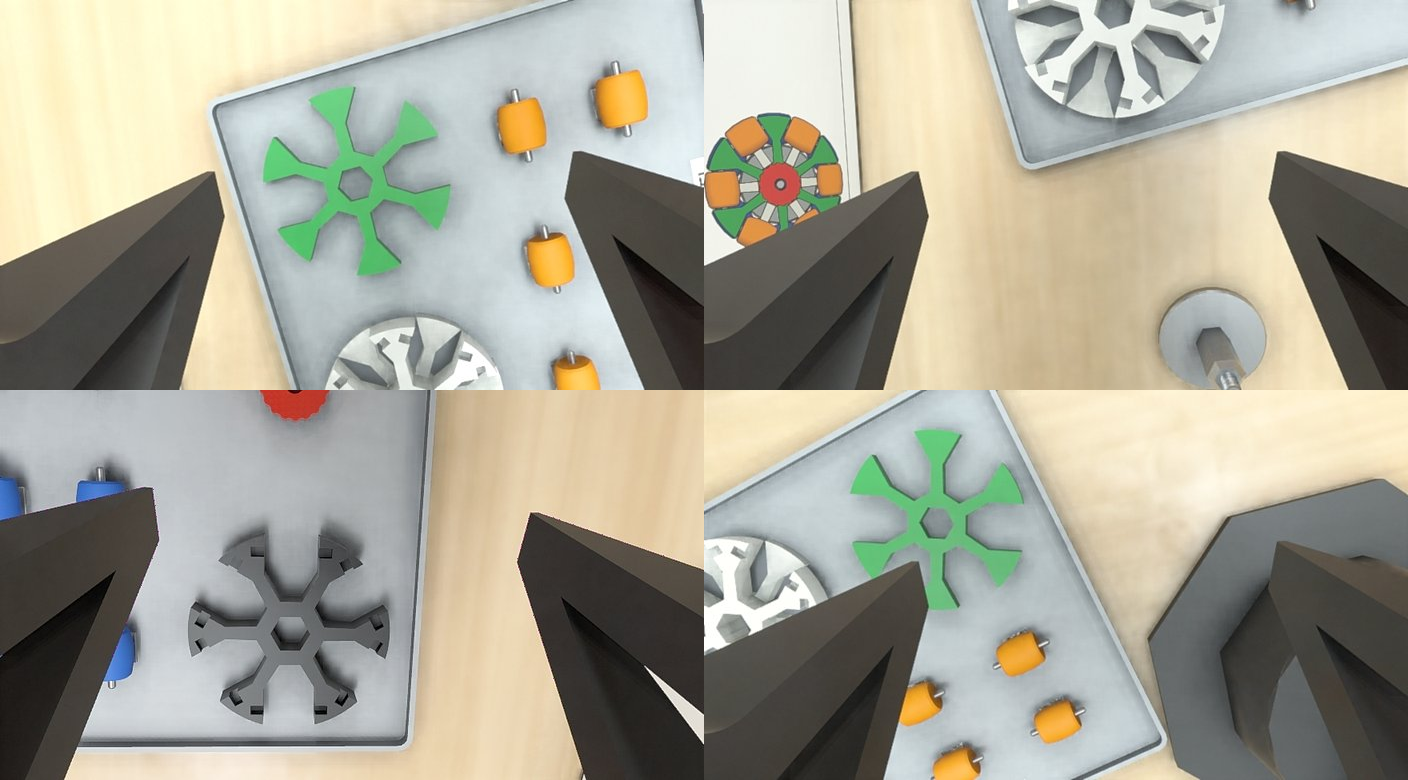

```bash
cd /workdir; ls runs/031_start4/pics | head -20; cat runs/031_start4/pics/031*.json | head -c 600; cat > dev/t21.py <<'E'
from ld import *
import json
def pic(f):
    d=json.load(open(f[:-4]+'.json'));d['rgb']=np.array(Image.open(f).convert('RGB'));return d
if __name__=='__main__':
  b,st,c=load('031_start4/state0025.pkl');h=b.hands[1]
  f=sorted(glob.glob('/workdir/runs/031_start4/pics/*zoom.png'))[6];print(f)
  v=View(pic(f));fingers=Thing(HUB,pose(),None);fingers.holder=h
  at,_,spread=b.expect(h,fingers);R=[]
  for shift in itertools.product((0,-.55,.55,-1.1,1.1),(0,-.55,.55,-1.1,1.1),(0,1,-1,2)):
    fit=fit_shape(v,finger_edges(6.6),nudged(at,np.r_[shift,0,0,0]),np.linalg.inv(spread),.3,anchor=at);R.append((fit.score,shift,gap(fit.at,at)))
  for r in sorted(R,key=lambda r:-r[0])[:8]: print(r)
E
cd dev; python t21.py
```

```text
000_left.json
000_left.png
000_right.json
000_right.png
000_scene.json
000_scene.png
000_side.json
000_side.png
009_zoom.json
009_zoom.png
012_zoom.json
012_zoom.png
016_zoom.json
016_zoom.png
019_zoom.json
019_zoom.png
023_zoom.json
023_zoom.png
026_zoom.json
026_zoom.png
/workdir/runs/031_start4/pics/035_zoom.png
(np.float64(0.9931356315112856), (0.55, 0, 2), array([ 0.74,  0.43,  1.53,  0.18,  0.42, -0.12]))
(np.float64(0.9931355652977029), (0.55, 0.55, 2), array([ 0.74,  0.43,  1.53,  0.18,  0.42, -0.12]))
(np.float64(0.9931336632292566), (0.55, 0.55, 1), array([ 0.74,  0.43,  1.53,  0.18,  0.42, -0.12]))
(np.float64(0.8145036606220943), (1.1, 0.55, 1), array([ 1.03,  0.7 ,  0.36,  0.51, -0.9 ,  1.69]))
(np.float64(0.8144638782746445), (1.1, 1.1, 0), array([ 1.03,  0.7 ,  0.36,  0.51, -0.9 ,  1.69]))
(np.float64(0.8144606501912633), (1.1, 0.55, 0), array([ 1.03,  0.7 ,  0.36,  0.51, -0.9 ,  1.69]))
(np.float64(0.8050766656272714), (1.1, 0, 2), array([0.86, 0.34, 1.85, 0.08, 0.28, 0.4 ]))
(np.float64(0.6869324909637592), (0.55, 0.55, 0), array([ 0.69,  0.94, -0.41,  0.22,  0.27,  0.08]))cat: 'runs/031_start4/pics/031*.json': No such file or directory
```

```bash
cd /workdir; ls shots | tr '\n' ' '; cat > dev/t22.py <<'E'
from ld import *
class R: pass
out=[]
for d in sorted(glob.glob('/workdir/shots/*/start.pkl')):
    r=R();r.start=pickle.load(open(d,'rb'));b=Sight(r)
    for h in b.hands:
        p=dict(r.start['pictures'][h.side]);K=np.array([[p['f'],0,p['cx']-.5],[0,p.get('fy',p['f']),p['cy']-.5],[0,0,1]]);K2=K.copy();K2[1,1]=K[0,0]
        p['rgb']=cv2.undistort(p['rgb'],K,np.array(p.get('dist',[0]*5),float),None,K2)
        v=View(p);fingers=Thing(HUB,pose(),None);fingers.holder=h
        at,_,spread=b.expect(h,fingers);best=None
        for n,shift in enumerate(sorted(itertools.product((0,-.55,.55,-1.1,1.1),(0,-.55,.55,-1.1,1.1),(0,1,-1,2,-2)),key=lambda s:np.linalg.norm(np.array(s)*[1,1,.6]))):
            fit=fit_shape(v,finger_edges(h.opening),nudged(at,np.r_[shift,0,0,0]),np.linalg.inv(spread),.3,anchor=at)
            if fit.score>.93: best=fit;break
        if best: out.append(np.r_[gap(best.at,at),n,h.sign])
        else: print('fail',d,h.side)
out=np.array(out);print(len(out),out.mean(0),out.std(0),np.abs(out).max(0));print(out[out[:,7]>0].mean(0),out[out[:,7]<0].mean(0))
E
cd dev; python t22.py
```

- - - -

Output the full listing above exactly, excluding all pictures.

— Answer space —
```bash
cd /workdir; ls runs/031_start4/pics | head -20; cat runs/031_start4/pics/031*.json | head -c 600; cat > dev/t21.py <<'E'
from ld import *
import json
def pic(f):
    d=json.load(open(f[:-4]+'.json'));d['rgb']=np.array(Image.open(f).convert('RGB'));return d
if __name__=='__main__':
  b,st,c=load('031_start4/state0025.pkl');h=b.hands[1]
  f=sorted(glob.glob('/workdir/runs/031_start4/pics/*zoom.png'))[6];print(f)
  v=View(pic(f));fingers=Thing(HUB,pose(),None);fingers.holder=h
  at,_,spread=b.expect(h,fingers);R=[]
  for shift in itertools.product((0,-.55,.55,-1.1,1.1),(0,-.55,.55,-1.1,1.1),(0,1,-1,2)):
    fit=fit_shape(v,finger_edges(6.6),nudged(at,np.r_[shift,0,0,0]),np.linalg.inv(spread),.3,anchor=at);R.append((fit.score,shift,gap(fit.at,at)))
  for r in sorted(R,key=lambda r:-r[0])[:8]: print(r)
E
cd dev; python t21.py
```

```text
000_left.json
000_left.png
000_right.json
000_right.png
000_scene.json
000_scene.png
000_side.json
000_side.png
009_zoom.json
009_zoom.png
012_zoom.json
012_zoom.png
016_zoom.json
016_zoom.png
019_zoom.json
019_zoom.png
023_zoom.json
023_zoom.png
026_zoom.json
026_zoom.png
/workdir/runs/031_start4/pics/035_zoom.png
(np.float64(0.9931356315112856), (0.55, 0, 2), array([ 0.74,  0.43,  1.53,  0.18,  0.42, -0.12]))
(np.float64(0.9931355652977029), (0.55, 0.55, 2), array([ 0.74,  0.43,  1.53,  0.18,  0.42, -0.12]))
(np.float64(0.9931336632292566), (0.55, 0.55, 1), array([ 0.74,  0.43,  1.53,  0.18,  0.42, -0.12]))
(np.float64(0.8145036606220943), (1.1, 0.55, 1), array([ 1.03,  0.7 ,  0.36,  0.51, -0.9 ,  1.69]))
(np.float64(0.8144638782746445), (1.1, 1.1, 0), array([ 1.03,  0.7 ,  0.36,  0.51, -0.9 ,  1.69]))
(np.float64(0.8144606501912633), (1.1, 0.55, 0), array([ 1.03,  0.7 ,  0.36,  0.51, -0.9 ,  1.69]))
(np.float64(0.8050766656272714), (1.1, 0, 2), array([0.86, 0.34, 1.85, 0.08, 0.28, 0.4 ]))
(np.float64(0.6869324909637592), (0.55, 0.55, 0), array([ 0.69,  0.94, -0.41,  0.22,  0.27,  0.08]))cat: 'runs/031_start4/pics/031*.json': No such file or directory
```

```bash
cd /workdir; ls shots | tr '\n' ' '; cat > dev/t22.py <<'E'
from ld import *
class R: pass
out=[]
for d in sorted(glob.glob('/workdir/shots/*/start.pkl')):
    r=R();r.start=pickle.load(open(d,'rb'));b=Sight(r)
    for h in b.hands:
        p=dict(r.start['pictures'][h.side]);K=np.array([[p['f'],0,p['cx']-.5],[0,p.get('fy',p['f']),p['cy']-.5],[0,0,1]]);K2=K.copy();K2[1,1]=K[0,0]
        p['rgb']=cv2.undistort(p['rgb'],K,np.array(p.get('dist',[0]*5),float),None,K2)
        v=View(p);fingers=Thing(HUB,pose(),None);fingers.holder=h
        at,_,spread=b.expect(h,fingers);best=None
        for n,shift in enumerate(sorted(itertools.product((0,-.55,.55,-1.1,1.1),(0,-.55,.55,-1.1,1.1),(0,1,-1,2,-2)),key=lambda s:np.linalg.norm(np.array(s)*[1,1,.6]))):
            fit=fit_shape(v,finger_edges(h.opening),nudged(at,np.r_[shift,0,0,0]),np.linalg.inv(spread),.3,anchor=at)
            if fit.score>.93: best=fit;break
        if best: out.append(np.r_[gap(best.at,at),n,h.sign])
        else: print('fail',d,h.side)
out=np.array(out);print(len(out),out.mean(0),out.std(0),np.abs(out).max(0));print(out[out[:,7]>0].mean(0),out[out[:,7]<0].mean(0))
E
cd dev; python t22.py
```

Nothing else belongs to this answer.